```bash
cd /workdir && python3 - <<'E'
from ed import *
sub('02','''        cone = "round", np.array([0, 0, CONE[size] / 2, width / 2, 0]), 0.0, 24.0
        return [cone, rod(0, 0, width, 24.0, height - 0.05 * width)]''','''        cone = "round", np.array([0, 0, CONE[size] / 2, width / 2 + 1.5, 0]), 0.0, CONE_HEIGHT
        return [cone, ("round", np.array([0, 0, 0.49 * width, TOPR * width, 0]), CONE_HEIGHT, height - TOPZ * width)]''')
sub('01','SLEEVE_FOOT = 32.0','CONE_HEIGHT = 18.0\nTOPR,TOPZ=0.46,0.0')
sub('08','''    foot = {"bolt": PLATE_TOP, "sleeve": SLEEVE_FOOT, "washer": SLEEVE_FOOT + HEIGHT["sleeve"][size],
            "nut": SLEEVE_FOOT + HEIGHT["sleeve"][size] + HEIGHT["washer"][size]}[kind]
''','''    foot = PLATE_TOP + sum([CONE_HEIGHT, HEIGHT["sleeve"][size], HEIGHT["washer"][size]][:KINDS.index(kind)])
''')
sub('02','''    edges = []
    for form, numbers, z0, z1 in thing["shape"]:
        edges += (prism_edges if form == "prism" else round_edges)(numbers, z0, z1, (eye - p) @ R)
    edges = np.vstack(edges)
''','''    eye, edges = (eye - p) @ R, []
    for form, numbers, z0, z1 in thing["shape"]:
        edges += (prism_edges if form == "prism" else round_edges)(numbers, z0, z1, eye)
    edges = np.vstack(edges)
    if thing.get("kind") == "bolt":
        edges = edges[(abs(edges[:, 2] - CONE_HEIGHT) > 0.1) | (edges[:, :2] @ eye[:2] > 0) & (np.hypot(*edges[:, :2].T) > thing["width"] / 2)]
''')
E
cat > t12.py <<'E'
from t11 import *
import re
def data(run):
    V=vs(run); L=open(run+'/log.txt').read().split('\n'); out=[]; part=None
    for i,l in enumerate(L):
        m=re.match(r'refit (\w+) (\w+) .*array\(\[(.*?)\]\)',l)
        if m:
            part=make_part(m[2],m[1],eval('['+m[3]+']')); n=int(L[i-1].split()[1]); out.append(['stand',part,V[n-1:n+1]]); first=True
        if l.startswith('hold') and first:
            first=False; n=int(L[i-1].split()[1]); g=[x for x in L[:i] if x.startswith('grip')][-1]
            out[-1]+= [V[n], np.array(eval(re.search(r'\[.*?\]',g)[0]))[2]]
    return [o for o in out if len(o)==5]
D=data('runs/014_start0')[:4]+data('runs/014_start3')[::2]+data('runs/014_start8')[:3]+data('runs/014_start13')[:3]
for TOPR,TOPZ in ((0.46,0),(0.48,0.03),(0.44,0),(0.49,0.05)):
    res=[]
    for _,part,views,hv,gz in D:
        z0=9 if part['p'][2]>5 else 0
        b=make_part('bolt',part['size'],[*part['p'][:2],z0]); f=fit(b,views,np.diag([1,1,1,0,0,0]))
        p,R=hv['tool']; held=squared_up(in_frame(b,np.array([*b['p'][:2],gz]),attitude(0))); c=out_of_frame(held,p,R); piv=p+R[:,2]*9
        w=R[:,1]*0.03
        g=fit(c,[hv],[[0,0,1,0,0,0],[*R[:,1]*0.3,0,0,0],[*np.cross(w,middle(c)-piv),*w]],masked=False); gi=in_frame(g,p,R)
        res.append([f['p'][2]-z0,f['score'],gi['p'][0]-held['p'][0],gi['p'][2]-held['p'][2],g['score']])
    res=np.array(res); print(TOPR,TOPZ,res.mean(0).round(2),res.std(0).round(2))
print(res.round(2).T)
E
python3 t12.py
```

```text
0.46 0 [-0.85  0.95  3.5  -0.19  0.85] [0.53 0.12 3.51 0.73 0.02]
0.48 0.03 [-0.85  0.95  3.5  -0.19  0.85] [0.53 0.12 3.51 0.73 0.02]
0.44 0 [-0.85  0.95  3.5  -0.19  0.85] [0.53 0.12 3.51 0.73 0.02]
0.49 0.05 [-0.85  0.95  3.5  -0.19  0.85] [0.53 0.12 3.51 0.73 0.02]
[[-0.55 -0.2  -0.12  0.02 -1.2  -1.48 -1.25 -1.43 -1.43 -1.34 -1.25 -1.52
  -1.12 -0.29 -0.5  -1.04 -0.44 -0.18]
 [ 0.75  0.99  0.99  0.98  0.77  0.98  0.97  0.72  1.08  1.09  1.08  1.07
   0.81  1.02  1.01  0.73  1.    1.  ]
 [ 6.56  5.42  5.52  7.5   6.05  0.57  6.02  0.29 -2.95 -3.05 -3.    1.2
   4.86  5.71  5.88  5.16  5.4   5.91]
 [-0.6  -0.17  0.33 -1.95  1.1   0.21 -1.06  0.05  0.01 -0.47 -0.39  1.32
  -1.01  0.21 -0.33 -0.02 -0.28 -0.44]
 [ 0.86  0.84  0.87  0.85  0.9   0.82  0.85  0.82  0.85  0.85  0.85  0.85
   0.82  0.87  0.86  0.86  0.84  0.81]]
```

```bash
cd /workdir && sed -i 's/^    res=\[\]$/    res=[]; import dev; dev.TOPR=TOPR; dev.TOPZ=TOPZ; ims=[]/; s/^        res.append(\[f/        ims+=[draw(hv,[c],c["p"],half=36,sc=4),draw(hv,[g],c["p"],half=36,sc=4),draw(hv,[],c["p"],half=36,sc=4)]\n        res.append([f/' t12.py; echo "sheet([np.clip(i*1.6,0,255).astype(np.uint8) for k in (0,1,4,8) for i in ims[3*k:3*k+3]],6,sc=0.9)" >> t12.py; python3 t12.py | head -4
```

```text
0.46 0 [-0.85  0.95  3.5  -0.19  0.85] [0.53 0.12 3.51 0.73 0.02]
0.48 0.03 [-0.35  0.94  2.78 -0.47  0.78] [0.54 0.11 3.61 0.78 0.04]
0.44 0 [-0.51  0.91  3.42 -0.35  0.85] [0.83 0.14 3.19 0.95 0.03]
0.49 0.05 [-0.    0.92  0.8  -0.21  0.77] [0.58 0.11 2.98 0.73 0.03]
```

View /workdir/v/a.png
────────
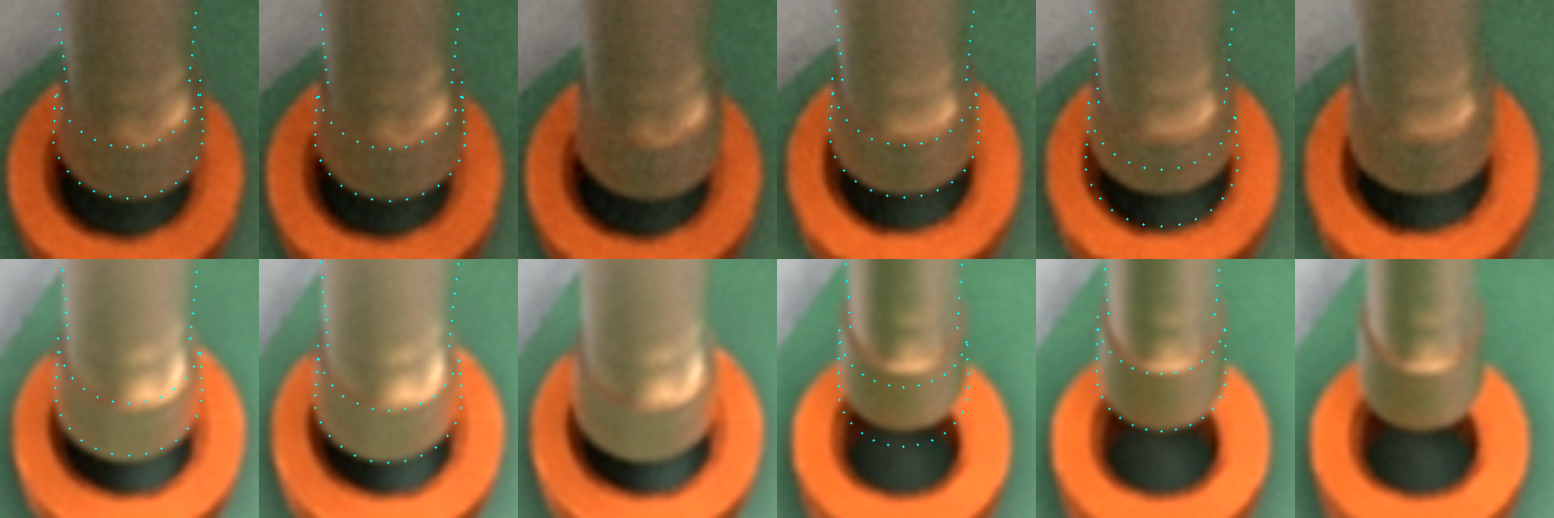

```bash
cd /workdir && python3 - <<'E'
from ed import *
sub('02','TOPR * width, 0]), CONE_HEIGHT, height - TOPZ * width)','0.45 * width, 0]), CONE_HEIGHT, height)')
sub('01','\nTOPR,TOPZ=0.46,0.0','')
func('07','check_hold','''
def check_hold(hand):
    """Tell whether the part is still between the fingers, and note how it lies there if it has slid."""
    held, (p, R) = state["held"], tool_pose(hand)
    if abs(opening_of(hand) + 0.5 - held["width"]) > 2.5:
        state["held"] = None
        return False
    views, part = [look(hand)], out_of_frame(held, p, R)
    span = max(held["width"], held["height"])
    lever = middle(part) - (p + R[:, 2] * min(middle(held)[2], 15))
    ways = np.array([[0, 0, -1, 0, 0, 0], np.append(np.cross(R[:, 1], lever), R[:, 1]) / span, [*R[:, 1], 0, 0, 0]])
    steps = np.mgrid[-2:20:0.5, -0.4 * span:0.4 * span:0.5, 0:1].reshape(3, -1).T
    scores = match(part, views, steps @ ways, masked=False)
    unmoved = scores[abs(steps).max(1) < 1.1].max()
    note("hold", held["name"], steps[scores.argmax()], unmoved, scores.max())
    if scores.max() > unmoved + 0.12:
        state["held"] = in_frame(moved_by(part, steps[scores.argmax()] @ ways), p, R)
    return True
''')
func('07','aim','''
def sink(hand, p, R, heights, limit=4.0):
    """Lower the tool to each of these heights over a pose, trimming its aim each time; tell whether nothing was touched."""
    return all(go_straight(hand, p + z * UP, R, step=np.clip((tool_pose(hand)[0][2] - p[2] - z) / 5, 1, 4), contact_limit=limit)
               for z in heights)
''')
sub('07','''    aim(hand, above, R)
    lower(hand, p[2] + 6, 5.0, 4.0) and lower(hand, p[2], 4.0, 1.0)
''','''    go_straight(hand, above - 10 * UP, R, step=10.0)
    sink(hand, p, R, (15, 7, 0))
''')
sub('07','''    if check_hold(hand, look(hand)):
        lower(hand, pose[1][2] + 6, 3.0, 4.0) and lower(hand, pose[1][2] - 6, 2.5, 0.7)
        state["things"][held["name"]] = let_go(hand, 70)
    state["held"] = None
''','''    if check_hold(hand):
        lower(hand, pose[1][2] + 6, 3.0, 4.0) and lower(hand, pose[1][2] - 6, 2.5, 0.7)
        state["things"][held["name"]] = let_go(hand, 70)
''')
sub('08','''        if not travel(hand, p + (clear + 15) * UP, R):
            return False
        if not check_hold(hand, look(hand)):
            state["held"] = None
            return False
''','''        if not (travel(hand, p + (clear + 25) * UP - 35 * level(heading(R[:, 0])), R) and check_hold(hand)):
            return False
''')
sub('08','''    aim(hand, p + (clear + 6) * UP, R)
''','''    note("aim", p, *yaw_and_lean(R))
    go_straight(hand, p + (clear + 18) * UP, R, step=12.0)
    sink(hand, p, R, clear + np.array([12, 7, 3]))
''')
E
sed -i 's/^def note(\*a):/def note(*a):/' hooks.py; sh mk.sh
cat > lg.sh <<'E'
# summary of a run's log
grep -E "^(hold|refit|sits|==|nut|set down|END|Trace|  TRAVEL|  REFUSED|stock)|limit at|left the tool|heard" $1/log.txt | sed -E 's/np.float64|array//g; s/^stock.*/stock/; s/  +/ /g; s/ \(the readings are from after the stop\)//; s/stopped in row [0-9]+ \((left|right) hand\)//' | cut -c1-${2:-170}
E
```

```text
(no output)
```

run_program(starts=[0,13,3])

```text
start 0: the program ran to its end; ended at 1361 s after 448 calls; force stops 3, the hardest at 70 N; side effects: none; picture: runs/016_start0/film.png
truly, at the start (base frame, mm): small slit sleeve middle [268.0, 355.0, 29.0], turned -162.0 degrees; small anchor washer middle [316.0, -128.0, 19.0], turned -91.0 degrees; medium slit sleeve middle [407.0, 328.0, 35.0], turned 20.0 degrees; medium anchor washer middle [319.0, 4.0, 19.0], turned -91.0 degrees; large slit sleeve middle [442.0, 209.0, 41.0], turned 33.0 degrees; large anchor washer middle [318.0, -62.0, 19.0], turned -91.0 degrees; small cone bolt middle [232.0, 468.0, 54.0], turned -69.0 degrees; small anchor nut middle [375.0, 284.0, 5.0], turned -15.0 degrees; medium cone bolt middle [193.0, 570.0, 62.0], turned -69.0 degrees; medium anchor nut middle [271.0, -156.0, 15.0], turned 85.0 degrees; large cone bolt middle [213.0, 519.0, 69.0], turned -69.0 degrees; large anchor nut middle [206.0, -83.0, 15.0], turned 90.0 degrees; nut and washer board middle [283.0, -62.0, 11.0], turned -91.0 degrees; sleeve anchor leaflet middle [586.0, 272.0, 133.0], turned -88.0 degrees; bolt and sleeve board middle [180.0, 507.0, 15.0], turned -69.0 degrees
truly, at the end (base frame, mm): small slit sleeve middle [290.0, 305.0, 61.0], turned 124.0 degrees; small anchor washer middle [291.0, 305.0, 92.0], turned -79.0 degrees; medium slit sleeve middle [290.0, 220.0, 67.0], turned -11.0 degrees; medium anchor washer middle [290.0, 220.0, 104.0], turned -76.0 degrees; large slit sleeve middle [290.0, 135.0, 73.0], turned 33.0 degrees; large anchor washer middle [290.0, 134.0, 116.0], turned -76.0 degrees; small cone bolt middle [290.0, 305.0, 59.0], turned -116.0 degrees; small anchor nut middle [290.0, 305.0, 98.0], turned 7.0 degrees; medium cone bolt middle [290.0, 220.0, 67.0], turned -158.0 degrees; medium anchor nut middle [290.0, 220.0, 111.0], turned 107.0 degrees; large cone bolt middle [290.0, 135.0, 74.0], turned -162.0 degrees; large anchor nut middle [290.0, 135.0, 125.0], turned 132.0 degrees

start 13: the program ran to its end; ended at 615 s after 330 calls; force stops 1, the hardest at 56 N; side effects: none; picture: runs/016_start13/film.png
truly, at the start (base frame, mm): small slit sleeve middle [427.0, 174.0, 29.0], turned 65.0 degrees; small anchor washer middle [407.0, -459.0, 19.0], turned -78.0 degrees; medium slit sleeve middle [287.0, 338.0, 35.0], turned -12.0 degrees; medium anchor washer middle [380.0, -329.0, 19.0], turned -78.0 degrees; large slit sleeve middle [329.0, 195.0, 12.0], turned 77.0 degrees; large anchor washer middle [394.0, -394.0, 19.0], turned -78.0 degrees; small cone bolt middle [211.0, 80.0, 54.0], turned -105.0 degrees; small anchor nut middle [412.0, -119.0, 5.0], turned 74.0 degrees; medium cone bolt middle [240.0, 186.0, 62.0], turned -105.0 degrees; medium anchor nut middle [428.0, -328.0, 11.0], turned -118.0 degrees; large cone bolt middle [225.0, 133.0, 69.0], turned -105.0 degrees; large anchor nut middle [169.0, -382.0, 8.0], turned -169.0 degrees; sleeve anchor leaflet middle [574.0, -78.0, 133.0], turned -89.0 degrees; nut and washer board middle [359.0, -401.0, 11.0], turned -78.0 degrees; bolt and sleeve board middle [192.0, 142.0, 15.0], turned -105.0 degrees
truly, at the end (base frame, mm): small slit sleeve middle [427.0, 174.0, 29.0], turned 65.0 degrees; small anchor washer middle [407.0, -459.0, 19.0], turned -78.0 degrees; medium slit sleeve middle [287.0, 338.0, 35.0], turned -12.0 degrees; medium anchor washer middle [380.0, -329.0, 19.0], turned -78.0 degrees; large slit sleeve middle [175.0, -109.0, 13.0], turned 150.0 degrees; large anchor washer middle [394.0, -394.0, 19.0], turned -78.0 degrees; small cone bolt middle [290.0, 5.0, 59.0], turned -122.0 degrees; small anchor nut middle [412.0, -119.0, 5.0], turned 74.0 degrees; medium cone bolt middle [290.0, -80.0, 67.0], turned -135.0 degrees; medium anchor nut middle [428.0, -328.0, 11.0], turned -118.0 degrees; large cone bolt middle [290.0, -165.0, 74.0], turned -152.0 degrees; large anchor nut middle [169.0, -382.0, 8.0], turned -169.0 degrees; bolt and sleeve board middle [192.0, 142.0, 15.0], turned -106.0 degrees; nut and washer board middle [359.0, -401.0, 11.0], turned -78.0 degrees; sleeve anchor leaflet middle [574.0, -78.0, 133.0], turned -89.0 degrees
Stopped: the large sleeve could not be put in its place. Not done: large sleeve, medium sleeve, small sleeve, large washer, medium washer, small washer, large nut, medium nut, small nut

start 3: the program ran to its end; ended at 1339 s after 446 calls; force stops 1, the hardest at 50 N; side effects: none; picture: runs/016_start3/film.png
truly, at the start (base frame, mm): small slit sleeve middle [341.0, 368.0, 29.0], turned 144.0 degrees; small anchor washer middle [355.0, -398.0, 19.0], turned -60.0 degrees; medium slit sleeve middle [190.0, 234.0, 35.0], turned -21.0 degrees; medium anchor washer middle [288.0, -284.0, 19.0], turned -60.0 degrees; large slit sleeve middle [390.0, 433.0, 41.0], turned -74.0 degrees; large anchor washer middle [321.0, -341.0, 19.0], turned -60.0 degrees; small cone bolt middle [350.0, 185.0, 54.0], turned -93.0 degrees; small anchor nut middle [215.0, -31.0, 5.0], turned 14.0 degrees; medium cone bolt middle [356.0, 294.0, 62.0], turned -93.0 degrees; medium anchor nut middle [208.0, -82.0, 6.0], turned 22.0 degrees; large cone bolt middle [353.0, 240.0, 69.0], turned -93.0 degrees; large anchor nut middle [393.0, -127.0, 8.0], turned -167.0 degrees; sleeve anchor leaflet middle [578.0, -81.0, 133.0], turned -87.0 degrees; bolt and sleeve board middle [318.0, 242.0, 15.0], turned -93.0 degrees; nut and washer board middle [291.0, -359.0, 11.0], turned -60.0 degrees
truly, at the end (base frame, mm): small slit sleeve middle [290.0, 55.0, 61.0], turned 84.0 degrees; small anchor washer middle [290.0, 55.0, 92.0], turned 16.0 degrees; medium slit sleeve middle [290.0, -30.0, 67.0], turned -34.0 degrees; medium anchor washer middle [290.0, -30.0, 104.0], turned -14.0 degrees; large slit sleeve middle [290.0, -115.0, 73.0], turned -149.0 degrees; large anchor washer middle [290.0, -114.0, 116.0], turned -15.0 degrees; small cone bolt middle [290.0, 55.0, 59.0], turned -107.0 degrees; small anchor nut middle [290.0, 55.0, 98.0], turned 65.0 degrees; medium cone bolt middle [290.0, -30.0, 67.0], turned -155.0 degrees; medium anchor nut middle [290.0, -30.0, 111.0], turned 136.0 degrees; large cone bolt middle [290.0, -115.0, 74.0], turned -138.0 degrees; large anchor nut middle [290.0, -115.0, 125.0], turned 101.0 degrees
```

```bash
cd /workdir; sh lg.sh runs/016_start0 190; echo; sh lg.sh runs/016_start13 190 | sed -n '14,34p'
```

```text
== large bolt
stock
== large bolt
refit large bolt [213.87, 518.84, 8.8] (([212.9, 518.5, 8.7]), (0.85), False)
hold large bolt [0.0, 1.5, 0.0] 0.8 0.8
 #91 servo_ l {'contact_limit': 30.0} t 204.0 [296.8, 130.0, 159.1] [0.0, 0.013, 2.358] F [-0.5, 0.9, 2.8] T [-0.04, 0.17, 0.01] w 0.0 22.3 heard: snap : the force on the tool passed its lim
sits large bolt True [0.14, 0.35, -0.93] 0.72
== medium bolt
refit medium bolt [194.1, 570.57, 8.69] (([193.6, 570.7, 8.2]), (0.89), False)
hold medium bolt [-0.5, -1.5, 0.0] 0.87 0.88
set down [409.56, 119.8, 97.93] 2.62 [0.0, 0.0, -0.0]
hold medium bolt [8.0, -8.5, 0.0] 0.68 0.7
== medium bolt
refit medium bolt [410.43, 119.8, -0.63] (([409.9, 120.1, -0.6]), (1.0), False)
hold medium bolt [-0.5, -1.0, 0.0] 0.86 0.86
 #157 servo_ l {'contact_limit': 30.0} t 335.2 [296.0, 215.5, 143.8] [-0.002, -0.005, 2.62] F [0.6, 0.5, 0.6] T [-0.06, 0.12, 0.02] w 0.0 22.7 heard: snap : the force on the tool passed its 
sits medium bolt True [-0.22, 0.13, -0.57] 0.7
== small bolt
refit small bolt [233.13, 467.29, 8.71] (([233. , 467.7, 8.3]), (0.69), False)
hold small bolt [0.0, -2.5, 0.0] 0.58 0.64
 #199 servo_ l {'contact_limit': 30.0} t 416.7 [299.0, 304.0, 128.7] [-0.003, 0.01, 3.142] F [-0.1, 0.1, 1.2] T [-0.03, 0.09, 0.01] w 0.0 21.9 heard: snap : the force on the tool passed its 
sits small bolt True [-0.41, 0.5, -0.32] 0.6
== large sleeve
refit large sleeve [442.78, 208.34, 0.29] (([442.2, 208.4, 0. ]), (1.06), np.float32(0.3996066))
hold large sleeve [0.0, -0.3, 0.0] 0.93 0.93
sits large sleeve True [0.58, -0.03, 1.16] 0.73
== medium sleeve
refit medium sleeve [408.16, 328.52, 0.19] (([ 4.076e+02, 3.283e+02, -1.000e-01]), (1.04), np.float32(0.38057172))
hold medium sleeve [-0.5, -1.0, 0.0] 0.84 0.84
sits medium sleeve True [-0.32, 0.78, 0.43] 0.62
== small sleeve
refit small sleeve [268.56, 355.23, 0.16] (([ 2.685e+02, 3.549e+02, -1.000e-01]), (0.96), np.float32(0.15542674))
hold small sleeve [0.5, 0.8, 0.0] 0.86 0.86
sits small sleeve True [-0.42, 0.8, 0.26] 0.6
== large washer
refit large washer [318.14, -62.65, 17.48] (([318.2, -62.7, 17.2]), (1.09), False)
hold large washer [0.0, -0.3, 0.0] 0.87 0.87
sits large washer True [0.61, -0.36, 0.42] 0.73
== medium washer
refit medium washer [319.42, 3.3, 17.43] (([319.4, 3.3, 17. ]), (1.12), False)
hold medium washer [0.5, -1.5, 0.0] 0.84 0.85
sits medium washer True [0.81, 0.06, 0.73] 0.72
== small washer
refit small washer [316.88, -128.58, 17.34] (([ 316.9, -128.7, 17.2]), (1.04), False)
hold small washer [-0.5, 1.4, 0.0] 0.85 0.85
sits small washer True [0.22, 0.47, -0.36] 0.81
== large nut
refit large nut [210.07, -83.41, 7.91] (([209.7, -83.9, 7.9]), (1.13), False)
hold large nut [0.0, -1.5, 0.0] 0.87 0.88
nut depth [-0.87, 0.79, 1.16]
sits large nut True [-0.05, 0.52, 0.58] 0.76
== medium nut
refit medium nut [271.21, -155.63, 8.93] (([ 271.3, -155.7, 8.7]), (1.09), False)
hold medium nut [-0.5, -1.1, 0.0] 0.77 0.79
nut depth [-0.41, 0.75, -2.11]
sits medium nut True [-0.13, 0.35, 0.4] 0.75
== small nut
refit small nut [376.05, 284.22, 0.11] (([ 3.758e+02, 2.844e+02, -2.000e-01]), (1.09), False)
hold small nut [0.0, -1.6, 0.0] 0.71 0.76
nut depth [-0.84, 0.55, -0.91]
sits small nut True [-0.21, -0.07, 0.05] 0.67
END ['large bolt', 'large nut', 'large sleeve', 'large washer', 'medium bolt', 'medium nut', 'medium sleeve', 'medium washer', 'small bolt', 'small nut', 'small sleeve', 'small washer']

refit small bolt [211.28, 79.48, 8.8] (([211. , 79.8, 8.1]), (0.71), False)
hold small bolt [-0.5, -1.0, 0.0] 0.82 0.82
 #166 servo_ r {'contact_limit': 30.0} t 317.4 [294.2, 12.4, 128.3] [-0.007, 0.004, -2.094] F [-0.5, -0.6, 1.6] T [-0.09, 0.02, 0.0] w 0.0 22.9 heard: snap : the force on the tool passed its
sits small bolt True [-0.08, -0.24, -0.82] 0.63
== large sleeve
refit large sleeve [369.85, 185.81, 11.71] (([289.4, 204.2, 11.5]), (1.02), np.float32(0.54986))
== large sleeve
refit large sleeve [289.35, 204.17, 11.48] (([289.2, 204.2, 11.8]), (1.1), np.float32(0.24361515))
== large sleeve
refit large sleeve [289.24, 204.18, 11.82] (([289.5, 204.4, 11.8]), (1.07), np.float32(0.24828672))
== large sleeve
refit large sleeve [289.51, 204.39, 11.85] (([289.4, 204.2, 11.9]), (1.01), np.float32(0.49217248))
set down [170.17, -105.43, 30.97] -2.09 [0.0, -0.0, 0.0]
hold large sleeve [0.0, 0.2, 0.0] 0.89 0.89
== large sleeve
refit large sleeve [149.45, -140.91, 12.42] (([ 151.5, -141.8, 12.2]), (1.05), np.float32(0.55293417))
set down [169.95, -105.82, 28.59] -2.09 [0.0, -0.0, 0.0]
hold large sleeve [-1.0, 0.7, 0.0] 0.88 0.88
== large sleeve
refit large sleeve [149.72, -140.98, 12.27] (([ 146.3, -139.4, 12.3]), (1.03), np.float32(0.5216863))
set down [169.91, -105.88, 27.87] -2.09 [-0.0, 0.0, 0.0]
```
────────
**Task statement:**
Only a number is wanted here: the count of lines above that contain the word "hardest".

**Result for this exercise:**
3